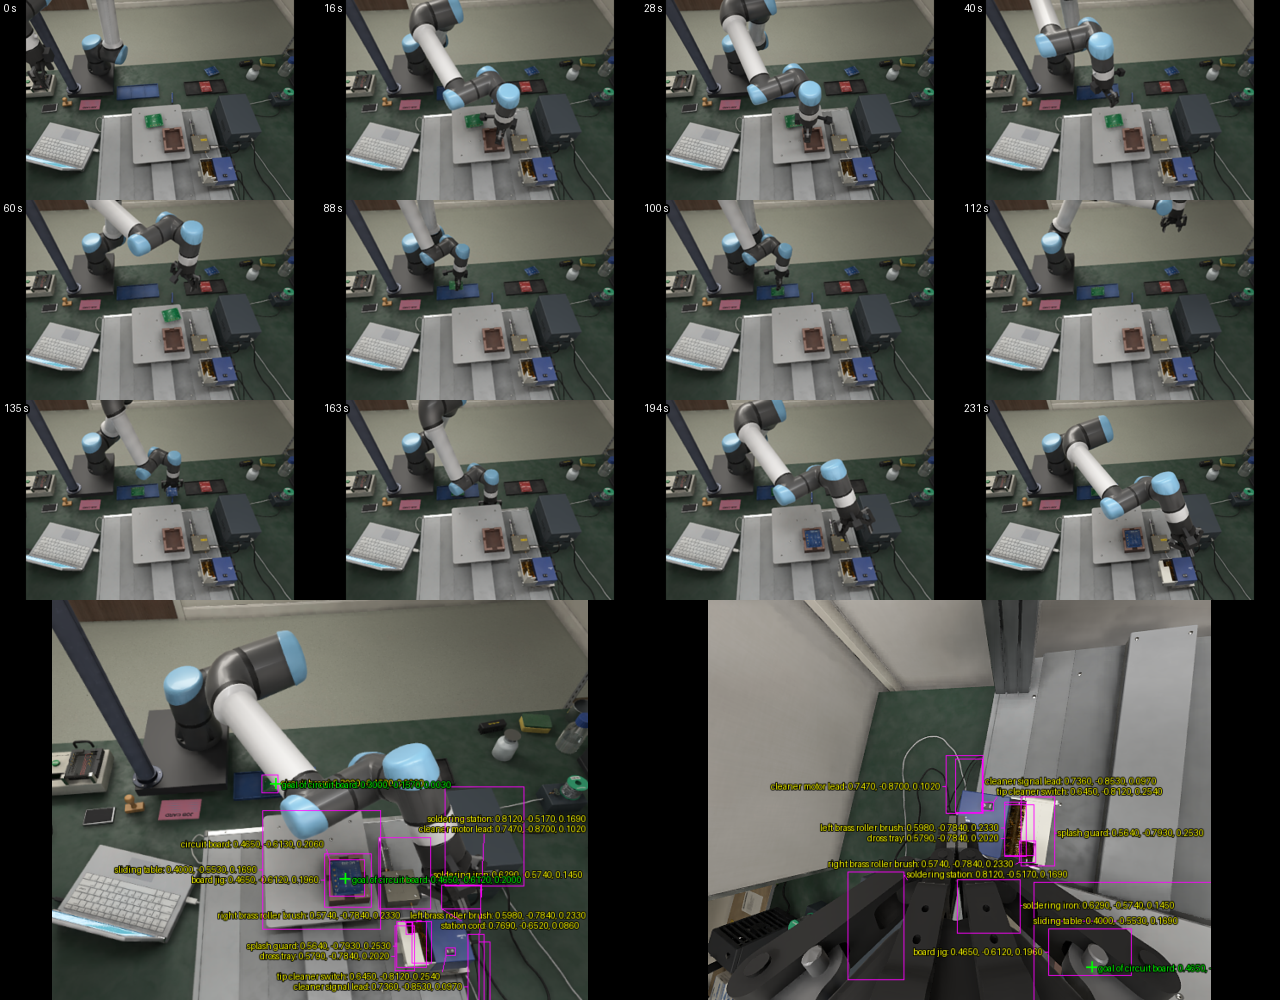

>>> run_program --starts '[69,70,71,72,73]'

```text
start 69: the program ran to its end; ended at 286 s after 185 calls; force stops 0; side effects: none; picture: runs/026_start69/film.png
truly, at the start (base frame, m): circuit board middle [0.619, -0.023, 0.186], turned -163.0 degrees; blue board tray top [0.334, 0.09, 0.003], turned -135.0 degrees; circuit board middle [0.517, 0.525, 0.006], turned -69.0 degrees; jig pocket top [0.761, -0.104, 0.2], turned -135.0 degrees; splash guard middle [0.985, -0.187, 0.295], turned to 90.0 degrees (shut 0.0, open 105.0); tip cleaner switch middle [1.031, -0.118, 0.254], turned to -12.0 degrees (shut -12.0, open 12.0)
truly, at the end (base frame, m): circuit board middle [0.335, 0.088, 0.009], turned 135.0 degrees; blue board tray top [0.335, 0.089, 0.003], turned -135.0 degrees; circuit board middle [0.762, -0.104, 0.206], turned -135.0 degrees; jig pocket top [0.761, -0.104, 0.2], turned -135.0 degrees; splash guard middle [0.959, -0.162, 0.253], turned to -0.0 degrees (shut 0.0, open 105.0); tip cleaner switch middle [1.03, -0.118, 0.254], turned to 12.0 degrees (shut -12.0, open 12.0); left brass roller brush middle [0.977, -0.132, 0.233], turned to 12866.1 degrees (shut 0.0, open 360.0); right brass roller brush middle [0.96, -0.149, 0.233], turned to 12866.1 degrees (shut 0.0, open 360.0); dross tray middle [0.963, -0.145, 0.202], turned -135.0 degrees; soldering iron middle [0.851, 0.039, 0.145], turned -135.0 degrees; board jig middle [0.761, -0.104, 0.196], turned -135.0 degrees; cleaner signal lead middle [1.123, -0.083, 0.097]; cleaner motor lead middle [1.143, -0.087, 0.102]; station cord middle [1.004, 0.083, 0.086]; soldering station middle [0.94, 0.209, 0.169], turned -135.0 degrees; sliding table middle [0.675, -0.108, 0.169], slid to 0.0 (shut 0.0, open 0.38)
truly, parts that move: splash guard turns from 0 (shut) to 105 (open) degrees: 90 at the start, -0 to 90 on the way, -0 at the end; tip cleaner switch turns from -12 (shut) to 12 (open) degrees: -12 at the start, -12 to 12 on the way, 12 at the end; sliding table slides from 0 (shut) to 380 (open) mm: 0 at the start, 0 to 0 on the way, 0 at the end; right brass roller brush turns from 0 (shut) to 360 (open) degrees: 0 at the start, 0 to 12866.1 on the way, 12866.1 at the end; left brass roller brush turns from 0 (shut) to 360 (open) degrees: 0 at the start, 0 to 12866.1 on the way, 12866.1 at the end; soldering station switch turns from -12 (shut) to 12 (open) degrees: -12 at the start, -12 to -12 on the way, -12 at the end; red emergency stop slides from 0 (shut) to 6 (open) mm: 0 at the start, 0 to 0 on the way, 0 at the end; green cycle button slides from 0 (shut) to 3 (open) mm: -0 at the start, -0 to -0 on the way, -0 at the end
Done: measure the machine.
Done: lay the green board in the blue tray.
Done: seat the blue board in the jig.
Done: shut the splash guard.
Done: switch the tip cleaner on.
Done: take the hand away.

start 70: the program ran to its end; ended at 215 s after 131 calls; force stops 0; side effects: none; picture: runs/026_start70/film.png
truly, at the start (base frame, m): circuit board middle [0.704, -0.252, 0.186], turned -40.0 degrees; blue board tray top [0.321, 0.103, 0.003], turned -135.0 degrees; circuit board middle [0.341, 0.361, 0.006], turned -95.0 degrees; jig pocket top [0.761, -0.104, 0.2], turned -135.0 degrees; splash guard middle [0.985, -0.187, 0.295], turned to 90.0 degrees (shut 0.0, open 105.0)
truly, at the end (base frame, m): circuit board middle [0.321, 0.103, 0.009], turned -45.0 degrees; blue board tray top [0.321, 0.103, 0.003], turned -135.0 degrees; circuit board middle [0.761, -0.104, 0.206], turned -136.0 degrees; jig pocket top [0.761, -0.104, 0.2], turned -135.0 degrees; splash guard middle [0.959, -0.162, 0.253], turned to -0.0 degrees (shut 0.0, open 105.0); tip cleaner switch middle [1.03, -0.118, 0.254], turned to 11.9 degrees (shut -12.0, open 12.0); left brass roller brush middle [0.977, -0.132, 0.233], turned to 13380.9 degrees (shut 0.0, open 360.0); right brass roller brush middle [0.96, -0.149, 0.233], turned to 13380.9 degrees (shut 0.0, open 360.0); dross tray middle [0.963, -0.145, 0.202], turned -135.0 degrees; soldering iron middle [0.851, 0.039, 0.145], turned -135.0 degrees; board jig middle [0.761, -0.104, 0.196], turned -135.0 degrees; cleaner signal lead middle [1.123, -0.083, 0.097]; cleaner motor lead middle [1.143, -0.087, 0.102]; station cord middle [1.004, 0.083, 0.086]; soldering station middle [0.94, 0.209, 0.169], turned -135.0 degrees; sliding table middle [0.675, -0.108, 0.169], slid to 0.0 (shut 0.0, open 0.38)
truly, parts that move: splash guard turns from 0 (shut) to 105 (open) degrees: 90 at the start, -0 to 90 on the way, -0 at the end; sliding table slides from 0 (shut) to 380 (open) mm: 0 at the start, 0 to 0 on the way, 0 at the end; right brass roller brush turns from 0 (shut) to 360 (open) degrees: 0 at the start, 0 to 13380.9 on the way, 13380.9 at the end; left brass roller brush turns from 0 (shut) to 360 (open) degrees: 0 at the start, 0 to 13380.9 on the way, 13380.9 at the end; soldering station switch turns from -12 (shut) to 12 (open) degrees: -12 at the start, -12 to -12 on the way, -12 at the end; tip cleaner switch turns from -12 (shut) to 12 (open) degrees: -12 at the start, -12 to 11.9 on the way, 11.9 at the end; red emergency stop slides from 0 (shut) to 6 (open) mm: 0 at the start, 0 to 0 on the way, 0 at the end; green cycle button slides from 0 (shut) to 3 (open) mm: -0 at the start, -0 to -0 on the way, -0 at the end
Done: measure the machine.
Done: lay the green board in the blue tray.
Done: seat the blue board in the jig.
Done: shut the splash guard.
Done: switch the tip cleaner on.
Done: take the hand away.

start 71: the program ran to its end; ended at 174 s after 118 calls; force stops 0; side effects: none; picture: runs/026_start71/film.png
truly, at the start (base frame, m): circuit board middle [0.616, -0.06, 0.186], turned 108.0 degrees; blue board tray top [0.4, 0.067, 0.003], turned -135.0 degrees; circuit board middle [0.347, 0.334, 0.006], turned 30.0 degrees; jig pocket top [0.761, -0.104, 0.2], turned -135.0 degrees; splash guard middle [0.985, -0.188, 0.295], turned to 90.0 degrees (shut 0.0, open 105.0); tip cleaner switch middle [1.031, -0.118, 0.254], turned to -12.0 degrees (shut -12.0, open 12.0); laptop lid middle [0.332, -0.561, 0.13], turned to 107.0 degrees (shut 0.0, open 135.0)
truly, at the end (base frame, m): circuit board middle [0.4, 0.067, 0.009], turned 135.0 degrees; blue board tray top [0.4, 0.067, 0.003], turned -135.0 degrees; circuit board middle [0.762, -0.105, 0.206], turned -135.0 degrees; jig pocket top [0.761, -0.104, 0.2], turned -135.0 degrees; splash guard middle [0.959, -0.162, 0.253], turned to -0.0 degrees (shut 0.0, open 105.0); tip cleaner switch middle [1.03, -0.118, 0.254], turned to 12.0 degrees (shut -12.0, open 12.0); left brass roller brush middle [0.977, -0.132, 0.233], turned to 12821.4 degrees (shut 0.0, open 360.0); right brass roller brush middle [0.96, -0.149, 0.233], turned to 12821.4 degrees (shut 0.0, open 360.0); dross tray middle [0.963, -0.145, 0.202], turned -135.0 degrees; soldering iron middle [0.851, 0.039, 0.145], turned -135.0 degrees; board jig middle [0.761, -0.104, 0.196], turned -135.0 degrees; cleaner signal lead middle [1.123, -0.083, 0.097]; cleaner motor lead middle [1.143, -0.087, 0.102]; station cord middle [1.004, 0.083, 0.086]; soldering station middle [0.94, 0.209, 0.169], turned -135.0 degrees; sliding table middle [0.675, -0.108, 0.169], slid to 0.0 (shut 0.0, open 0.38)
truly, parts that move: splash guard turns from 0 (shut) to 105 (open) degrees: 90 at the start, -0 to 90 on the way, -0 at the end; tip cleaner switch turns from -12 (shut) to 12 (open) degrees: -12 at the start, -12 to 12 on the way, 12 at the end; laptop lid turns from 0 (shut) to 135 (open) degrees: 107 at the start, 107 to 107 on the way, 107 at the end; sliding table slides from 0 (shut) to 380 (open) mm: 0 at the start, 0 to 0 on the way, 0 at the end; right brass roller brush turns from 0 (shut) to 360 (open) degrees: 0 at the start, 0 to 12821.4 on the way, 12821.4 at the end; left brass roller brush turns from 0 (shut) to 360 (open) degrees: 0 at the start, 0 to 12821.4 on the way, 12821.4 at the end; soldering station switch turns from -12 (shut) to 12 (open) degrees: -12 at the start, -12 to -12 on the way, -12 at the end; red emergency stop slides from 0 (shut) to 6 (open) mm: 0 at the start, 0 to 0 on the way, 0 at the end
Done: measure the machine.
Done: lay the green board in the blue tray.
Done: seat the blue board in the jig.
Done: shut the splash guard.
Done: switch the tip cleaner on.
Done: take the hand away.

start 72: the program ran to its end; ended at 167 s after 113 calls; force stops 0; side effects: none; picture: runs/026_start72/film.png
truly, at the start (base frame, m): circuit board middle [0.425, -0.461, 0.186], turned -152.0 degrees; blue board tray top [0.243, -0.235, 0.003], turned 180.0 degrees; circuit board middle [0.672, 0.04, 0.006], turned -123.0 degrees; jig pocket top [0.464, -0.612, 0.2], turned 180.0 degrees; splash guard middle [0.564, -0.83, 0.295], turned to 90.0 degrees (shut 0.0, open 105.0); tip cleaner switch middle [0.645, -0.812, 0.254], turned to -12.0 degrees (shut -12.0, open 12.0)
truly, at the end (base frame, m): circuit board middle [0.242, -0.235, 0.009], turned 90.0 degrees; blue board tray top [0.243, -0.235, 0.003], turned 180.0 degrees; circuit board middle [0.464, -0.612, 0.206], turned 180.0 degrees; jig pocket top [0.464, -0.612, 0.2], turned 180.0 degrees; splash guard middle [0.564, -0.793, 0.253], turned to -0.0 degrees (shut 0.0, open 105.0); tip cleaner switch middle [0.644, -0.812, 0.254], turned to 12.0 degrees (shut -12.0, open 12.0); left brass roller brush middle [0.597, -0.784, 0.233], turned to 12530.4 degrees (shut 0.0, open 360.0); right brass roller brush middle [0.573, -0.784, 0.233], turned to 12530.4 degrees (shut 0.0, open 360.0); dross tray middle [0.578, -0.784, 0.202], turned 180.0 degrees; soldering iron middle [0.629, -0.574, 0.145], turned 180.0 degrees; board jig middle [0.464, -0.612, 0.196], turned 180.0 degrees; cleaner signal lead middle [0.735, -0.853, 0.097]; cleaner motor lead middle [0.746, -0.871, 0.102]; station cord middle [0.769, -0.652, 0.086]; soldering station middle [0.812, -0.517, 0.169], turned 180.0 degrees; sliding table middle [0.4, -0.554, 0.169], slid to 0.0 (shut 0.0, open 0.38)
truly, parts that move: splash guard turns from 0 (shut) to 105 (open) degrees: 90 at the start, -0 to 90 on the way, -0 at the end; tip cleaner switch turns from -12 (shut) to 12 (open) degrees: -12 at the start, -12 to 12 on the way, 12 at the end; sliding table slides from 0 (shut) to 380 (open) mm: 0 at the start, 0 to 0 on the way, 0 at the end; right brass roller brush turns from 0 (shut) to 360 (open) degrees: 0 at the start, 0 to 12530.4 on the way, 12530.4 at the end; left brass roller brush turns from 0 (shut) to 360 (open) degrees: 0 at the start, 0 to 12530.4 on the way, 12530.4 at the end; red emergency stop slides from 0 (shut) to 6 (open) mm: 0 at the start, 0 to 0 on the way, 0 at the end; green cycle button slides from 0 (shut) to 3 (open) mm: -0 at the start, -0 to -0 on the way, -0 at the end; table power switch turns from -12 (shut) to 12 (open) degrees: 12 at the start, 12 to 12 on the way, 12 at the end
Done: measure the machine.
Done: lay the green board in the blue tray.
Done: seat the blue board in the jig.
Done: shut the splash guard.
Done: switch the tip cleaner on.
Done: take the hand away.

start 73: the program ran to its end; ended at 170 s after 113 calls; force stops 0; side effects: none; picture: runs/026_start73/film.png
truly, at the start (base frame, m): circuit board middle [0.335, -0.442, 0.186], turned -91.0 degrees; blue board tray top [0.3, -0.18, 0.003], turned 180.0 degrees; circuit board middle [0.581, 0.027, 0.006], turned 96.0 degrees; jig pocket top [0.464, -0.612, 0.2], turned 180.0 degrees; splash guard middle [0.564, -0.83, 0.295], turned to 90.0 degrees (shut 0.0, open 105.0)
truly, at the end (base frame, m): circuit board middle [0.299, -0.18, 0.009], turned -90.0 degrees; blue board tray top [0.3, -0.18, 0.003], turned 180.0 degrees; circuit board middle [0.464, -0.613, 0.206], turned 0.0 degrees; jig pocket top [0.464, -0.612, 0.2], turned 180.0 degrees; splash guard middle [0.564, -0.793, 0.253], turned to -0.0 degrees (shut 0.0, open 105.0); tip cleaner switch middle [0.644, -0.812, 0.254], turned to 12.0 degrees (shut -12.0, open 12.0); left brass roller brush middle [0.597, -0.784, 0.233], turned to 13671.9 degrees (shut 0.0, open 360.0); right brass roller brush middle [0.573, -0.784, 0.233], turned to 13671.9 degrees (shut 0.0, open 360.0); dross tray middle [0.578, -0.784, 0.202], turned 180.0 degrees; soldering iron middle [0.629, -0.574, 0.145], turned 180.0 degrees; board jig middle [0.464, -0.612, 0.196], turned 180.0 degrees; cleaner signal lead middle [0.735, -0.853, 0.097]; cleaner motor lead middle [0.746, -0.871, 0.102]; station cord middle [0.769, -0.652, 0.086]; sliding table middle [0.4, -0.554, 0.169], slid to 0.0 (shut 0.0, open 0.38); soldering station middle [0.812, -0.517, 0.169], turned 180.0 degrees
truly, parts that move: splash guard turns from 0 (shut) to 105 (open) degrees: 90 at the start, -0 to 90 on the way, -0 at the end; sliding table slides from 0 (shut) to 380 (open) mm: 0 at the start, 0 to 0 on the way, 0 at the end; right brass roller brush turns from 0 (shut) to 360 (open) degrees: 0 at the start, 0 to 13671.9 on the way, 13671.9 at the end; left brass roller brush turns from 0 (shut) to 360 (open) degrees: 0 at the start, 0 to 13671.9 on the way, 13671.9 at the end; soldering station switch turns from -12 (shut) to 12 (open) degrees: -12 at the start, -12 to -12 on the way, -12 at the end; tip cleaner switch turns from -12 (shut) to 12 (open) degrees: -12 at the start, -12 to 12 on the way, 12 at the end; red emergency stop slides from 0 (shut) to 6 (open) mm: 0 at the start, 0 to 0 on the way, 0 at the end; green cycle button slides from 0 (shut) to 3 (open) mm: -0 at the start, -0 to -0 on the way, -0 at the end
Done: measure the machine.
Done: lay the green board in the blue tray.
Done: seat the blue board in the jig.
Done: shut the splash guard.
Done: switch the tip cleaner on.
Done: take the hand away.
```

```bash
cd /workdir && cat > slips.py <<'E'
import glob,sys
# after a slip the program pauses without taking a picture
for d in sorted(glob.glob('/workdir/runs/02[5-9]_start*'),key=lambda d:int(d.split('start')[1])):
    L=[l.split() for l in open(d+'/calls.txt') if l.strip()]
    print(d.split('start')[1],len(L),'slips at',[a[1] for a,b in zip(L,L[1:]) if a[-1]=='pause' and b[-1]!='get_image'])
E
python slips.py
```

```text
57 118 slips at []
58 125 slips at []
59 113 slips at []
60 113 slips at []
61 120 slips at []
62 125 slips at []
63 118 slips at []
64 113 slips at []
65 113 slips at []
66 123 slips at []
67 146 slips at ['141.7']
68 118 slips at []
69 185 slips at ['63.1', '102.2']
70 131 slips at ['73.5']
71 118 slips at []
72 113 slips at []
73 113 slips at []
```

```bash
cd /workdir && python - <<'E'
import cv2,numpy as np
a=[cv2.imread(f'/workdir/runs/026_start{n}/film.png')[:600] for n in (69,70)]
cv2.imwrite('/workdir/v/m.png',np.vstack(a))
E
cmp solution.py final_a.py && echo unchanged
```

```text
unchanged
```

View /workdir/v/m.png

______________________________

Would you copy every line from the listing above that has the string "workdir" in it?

cd /workdir && cat > slips.py <<'E'
for d in sorted(glob.glob('/workdir/runs/02[5-9]_start*'),key=lambda d:int(d.split('start')[1])):
cd /workdir && python - <<'E'
a=[cv2.imread(f'/workdir/runs/026_start{n}/film.png')[:600] for n in (69,70)]
cv2.imwrite('/workdir/v/m.png',np.vstack(a))
View /workdir/v/m.png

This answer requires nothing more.